Answers in Genesis’ Melissa Webb recently wrote about a family that had their DNA tested along with the DNA of their two adopted children. The results? Predictably, the family’s DNA showed that the couple’s ancestry was from Europe and their children’s was from Asia. But Webb zeroed in on the family’s mitochondrial DNA, passed down from the mother.
When the geneticists asked the Dutys to do a mitochondrial DNA test, even the scientists were shocked by what they found. The difference between the two parents and their two Chinese children is no greater than the difference between Doug and Pam!
Each of the four had a different variation of mitochondrial DNA—H, K, B, and N—but, Webb reported with some excitement, all four of these variations were part of the same family of variants—traceable back to one family after Noah’s flood.
Testing companies won’t tell you one thing shown on the map below. These maternal lines can be traced back to three branches, most likely the wives of Noah’s three sons!
You can see the map Webb provided here:
Reading this made me curious. Was Webb’s claim that all mitochondrial DNA can be traced to three branches accurate? Unsurprisingly, the answer is yes and no.
Yes, there are three branches of mitochondrial DNA. They are haplogroup L, haplogroup N, and haplogroup M. The hitch in Webb’s claim that these corresponded with the wives of Noah’s sons is that N and M are both descendants of L3, a variation of L.

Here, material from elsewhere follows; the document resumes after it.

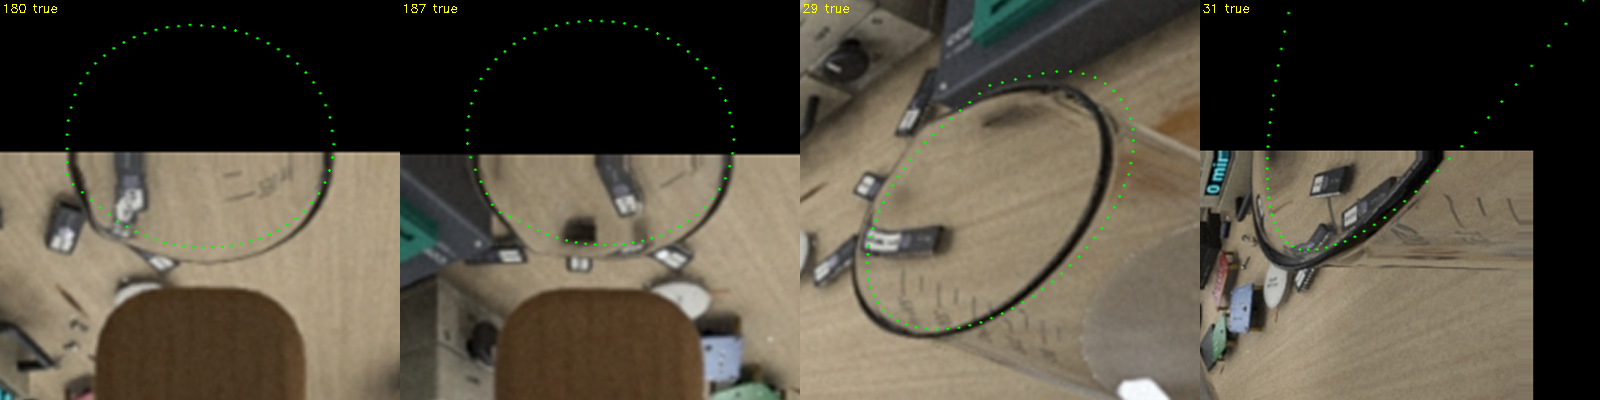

In theory, Web could argue in response that two of Noah sons’ wives had haplogroups that were descended from L3 during the time before the flood, and the remaining wife had an L haplogroup (either L2 or one of itsL parent haplogroups). This would not, however, explain why we see both L3 and the other L haplogroups—from which L3 is descended—existing after the flood.
And that points to a bigger problem, doesn’t it? Mitochondrial DNA points to a human origins in Africa, not the Middle East as Webb and Answers in Genesis claim. But does Webb acknowledge this? No, she does not. She is selective. She notes that there are three main branches of mitochondrial DNA, but not that two are descended from the first, or that human mitochondrial DNA originated in Africa—not the Middle East—and spread out from there.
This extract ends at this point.